Read 23 min

How to Organize a Construction Schedule With Filters and Views in InTakt

Building the production plan is the hard work. Setting up the phases, sizing the zones, entering the train of trades, establishing the Takt period, running the pull plan, and populating the task properties with crew sizes, costs, and logic ties all of that is the analytical and collaborative effort that turns a project into a production system. Once that work is done, the plan needs to be manageable. Not just accurate. Manageable readable by the people who need to use it, filterable to show the right information to the right person at the right level of detail, and adjustable when reality requires it without rebuilding the whole structure from scratch.

InTakt’s filter and view features are what make a populated production plan genuinely usable in the daily work of steering and control. Adjusting logic ties, editing durations, filtering by trade or contractor, and viewing labor histograms for a specific subset of the plan all of it is designed to take seconds, not the twenty to forty minutes that a comparable operation in CPM software would require. This guide covers each of those functions and the production planning principles behind them.

Logic Ties: Why Takt Plans Need More Than Three

CPM scheduling practice typically targets an average of about three logic ties per activity a predecessor, a successor, and perhaps one other dependency. That standard reflects CPM’s orientation toward schedule compliance rather than production flow. In a Takt production plan, three logic ties per activity is not enough, because three ties cannot capture the full set of relationships that protect Trade Flow.

A Takt activity needs a minimum of four to five logic ties to function correctly in a production planning context. The predecessor tie connects the activity to the activity that must be complete before it can start. The successor tie connects it to the activity that depends on it being done. But the Trade Flow ties the connections that ensure each trade moves from zone to zone at the right stagger rather than piling into zones or leaving gaps in the sequence require additional logic. Without those Trade Flow ties, the production plan is a bar chart, not a Takt plan. The stagger disappears. The diagonal Trade Flow disappears. Trades can stack without the logic preventing it.

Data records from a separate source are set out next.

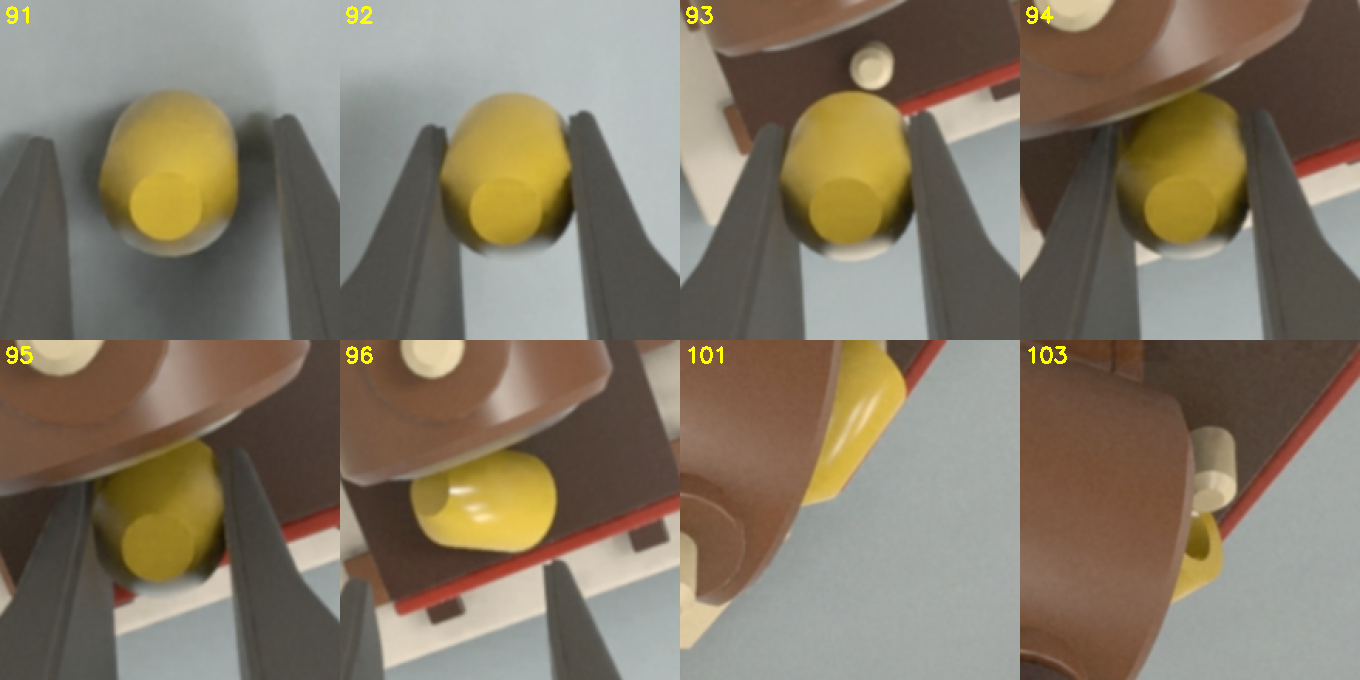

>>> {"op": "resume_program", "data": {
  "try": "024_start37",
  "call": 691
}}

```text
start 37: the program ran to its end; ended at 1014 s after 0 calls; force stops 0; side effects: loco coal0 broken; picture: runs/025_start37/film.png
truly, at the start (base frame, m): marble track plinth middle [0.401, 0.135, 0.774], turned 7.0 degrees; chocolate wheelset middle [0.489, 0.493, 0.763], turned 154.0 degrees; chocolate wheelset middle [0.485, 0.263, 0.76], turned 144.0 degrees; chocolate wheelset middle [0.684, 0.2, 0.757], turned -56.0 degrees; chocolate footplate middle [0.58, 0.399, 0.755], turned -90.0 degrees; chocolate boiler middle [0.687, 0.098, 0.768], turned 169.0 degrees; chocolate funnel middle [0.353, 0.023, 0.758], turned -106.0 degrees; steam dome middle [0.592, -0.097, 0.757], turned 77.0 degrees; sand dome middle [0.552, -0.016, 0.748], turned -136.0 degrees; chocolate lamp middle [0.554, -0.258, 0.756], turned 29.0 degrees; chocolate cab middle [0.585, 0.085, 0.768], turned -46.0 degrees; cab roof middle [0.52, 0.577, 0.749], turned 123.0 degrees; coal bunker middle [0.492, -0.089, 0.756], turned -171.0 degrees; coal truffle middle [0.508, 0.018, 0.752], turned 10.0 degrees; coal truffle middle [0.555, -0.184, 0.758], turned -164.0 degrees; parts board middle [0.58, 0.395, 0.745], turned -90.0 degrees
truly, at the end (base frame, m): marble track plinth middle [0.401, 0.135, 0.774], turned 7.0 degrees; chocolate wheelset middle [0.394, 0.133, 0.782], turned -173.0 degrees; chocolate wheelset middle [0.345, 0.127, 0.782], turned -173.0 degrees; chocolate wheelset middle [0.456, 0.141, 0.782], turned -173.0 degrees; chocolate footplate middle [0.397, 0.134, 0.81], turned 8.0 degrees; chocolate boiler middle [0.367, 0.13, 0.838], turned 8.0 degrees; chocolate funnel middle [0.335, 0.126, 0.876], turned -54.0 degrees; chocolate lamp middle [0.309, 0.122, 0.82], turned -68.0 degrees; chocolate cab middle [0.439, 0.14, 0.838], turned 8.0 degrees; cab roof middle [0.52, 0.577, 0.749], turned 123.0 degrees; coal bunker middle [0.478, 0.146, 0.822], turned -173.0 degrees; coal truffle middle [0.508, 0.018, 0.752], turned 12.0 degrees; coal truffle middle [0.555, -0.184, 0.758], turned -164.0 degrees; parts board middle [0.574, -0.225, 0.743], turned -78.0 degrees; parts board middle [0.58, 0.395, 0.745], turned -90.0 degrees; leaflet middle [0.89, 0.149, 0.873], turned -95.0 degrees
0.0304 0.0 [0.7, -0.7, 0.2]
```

InTakt defaults to a minimum of four logic ties for this reason, and when a Takt plan is exported to CPM software, those ties transfer with it. The exported schedule scores a 98% on the DCMA 14-point schedule health check a rigorous schedule quality assessment used on federal construction projects. That score is achievable without compromising the production planning logic, and it means the Takt plan can satisfy contractual CPM requirements without being rebuilt as a CPM schedule.

Adding and Editing Logic Ties

Adding a logic tie in InTakt is a click-and-drag operation. Click on the activity node the small circle at the edge of the activity bar and drag to the successor. A tooltip appears for each day in the successor activity, allowing the tie to be connected to any point within the activity rather than being restricted to a finish-to-start relationship at the activity boundary.

That flexibility matters for production planning. CPM conventions typically require finish-to-start logic Activity A finishes before Activity B starts. Production planning requires something more nuanced: the ability to tie at an intermediate point within an activity to reflect the actual sequence of how the work flows in the zone. A trade that is seventy percent complete in a zone might be ready to hand off certain elements to the next trade while their remaining thirty percent is still in progress. A logic tie that reflects that reality is more accurate than one that forces a clean finish-to-start boundary where none actually exists.

For multi-linking connecting one activity to multiple successors simultaneously hold Shift while dragging. The activity can be connected to as many successors as the production logic requires. Each tie appears in the task properties panel under Plan, where all active logic ties are visible and can be reviewed or removed. When the link is created and the cursor is released, InTakt automatically updates the production plan to reflect the new logic, cascading any downstream adjustments that the new tie requires.

Editing Durations Directly in the Plan

Duration adjustments in InTakt are as direct as the logic tie adjustments. Click on any activity in the production plan and drag the right end of the activity bar to extend or compress the duration. As the cursor touches the activity edge, it switches to a drag tool tip, and once released, the change cascades automatically through all downstream activities that are logic-tied to the modified activity. Trade Flow is maintained automatically the plan adjusts to preserve the stagger between trades, which means a duration extension on one trade shows the downstream impact on the whole train of trades immediately rather than requiring a manual recalculation.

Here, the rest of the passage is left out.